Goal#2. The results obtained indicate that if nitrogen fixation increase in response to atmospheric drought is introgressed successfully in varieties released to farmers, then yield increases are expected to occur with high probability. Importantly, these increases are expected to maximize in state regions with the highest soybean acreage, in the western part of the state (north west, west central and south west). These results confirm the idea that nitrogen fixation response to atmospheric drought is a valuable trait with a strong potential to increase soybean yields for Minnesota farmers.

Atmospheric drought is a type of drought that is predominant in continental climates such as Minnesota. This atmospheric drought determines how much water evaporation takes place from the crop. Nation-wide studies have shown that variation in this atmospheric drought has the strongest effect on non-irrigated soybean yields across the nation.

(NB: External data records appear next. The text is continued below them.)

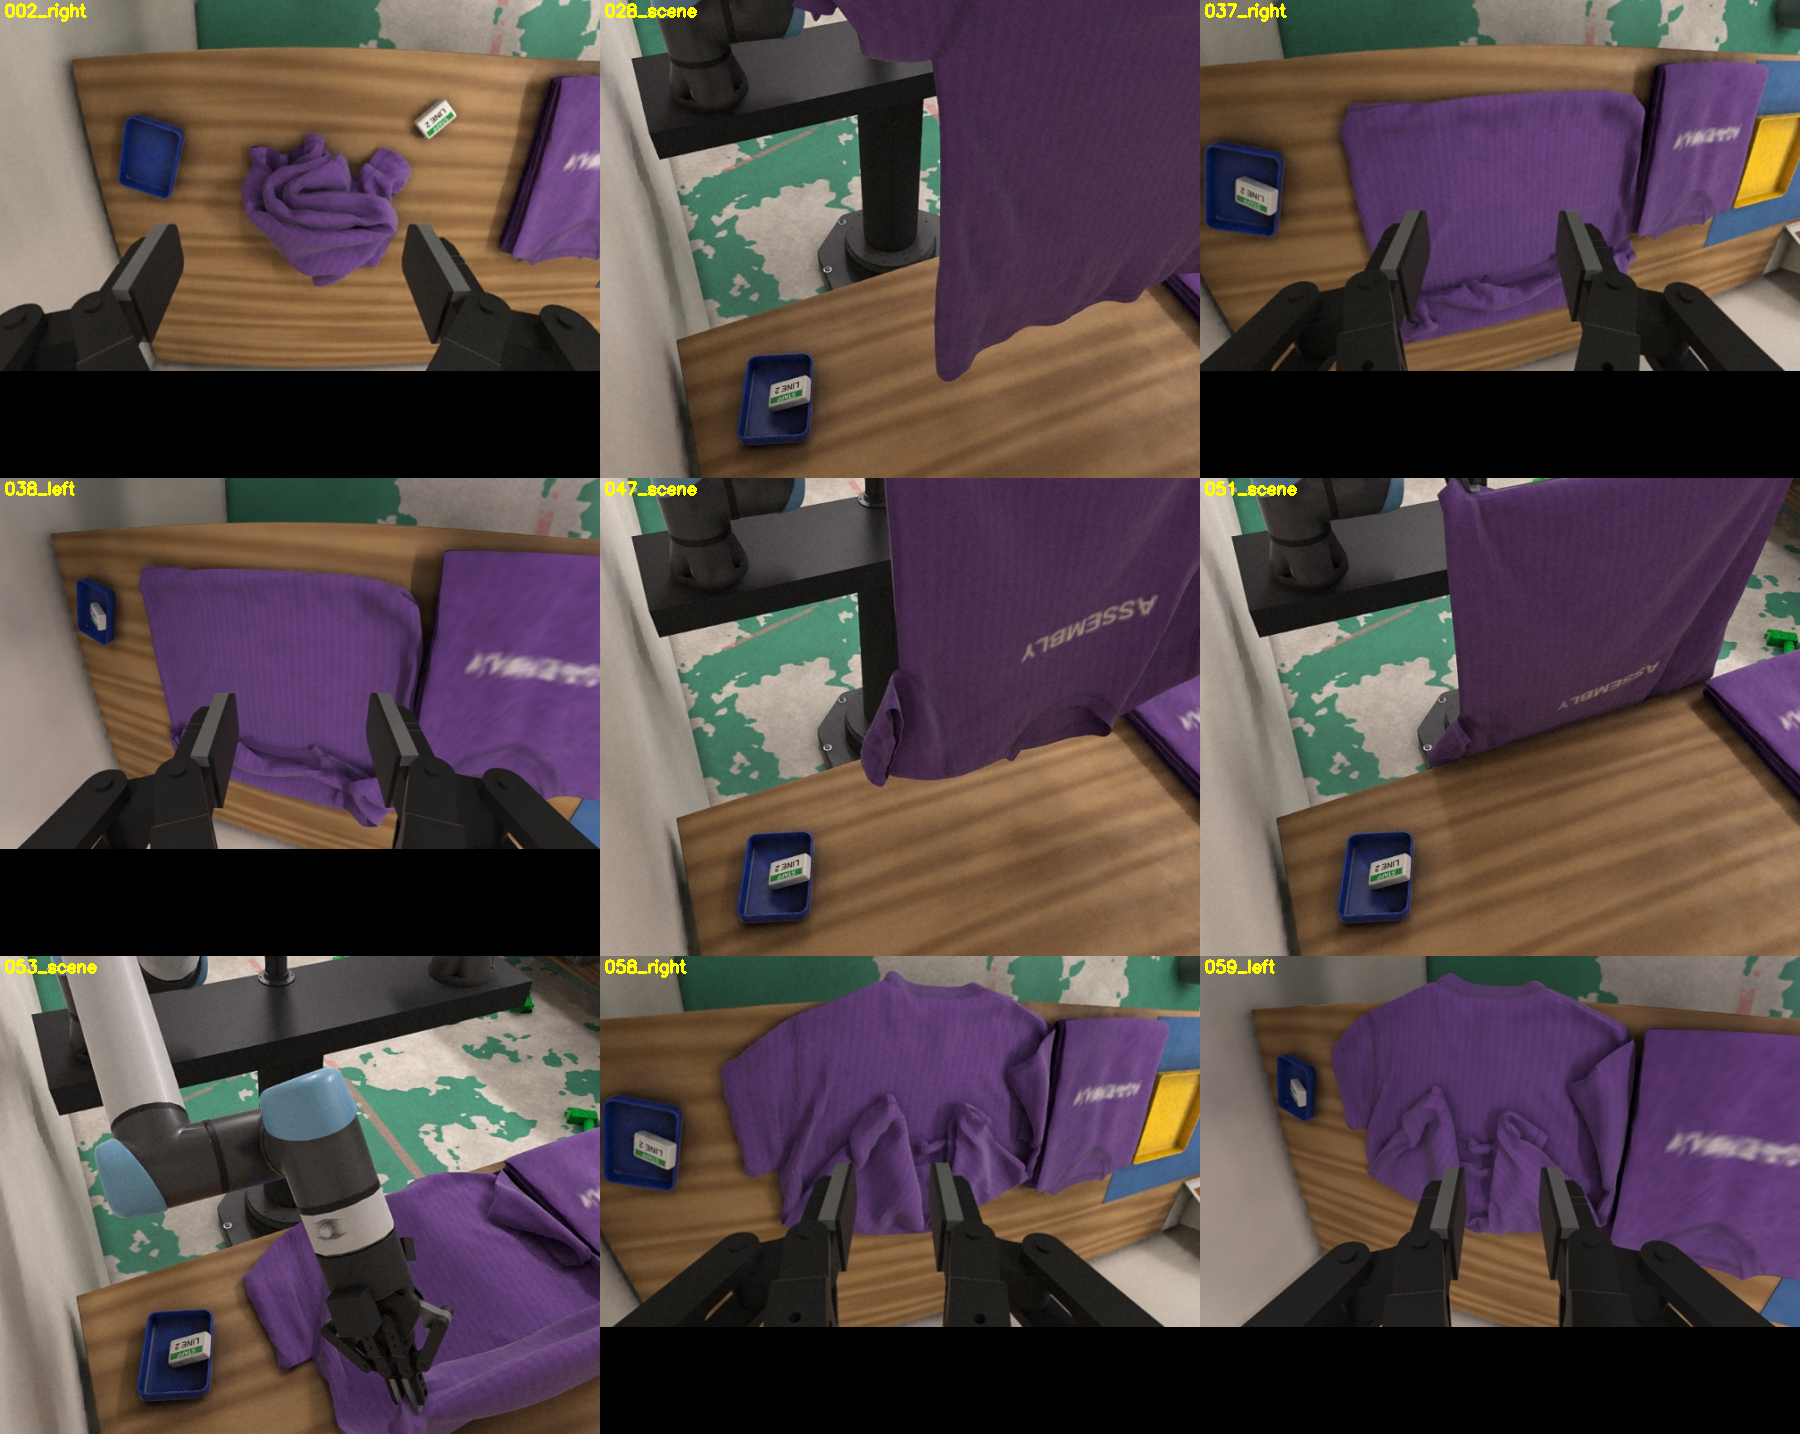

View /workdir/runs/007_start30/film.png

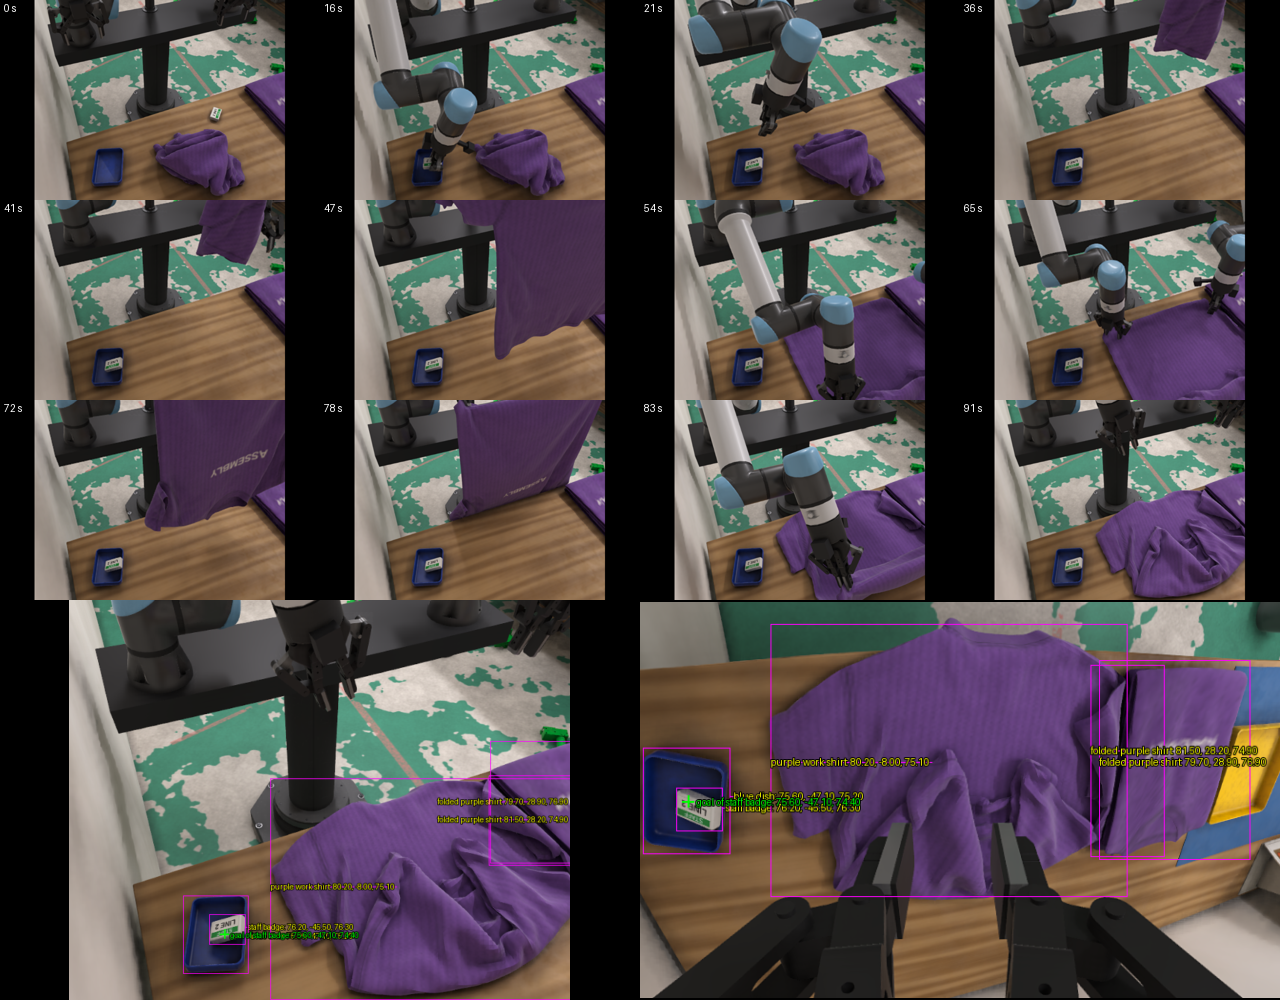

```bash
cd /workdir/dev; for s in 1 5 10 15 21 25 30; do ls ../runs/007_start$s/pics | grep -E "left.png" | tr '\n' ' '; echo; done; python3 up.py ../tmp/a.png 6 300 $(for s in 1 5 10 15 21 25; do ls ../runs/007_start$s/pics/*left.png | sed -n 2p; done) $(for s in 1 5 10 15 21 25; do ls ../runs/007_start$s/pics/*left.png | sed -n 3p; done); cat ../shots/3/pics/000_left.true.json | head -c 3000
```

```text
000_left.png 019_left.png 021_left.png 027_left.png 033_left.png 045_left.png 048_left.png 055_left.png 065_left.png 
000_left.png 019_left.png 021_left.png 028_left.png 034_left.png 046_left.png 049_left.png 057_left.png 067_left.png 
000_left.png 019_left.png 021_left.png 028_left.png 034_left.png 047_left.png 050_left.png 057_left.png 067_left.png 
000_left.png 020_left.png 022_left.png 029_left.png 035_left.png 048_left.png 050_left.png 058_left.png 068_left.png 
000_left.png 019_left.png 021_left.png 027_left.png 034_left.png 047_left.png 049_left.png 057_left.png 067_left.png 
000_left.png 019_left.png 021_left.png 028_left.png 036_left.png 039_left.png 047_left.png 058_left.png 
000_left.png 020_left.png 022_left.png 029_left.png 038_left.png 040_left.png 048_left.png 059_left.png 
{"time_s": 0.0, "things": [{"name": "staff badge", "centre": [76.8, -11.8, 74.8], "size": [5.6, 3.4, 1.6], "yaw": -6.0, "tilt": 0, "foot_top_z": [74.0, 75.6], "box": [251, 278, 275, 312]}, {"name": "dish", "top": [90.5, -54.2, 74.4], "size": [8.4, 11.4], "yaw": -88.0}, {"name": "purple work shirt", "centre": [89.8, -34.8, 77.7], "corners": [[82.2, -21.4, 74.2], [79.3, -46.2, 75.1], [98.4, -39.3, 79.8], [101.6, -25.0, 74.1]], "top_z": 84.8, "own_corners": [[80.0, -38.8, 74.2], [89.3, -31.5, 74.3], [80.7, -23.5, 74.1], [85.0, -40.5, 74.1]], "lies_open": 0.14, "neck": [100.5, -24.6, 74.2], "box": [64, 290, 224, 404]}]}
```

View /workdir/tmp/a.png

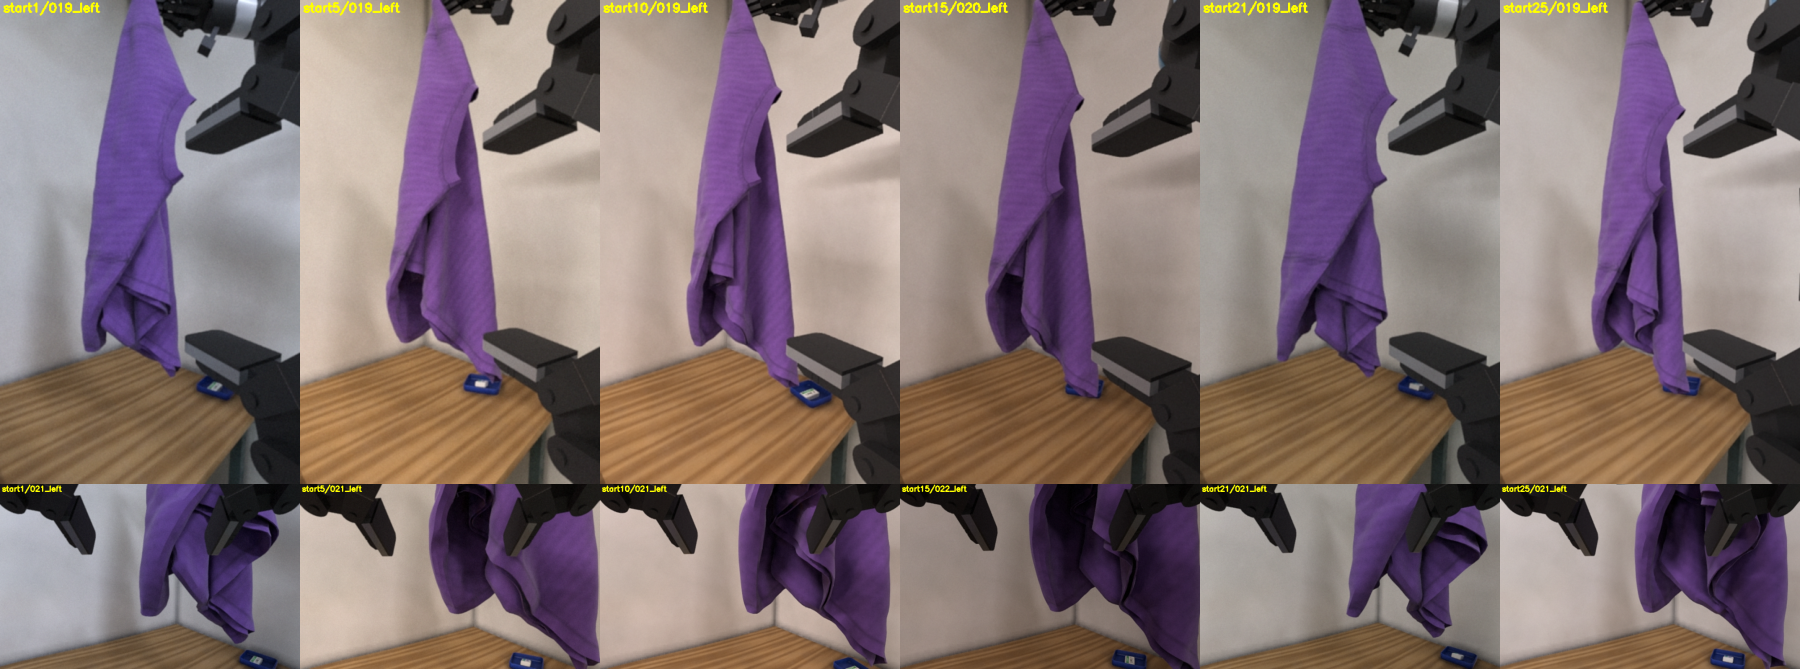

We discovered that a key physiological process that determines yield, namely nitrogen fixation, is responsive to this stressor. We discovered that some soybean genotypes, actually increase their nitrogen fixation in response to this stressor. We found that this sensitivity is dependent on the growth stage, that is, some genotypes express it across the entire growing season while others do not. We also discovered that commercial varieties do not express this favotable trait, but that it exists in breeding lines and landraces. Modeling efforts, while still in progress, indicate significant yield gains for the Minnesota farmer if this trait is introgressed in varieties released to farmers.

We conclude that there is an untapped opportunity to further increase soybean tolerance to drought in ways that are profitable for the farmer across Minnesota. Soybean breeding programs would greatly benefit from actively breeding for this trait and release better yielding, more drought tolerant varieties to Minnesota farmers.

B1. Better-yielding varieties for Minnesota soybean growers. Atmospheric drought causes stress for the
soybean crop and limits its yield potential across the nation, including Minnesota, which is already
challenged by a relatively short growing season. By breeding for improved yield under atmospheric
drought, this proposal ultimately seeks to help the U of M soybean breeding program deliver more
productive and therefore more profitable soybean varieties to Minnesota growers.
B2. Making Minnesota soybeans more competitive. The U of M breeding
program will be in a position to be the first to deliver better-yielding varieties under atmospheric drought, a problem that
faces soybean production across the entire nation.
B3. A new technology to help Minnesota growers monitor the ability of their soybean in fixing nitrogen.
The proposed research is based on a methodology that can be made available to farmers so that they
can evaluate the nitrogen fixing performance of their crop in real time.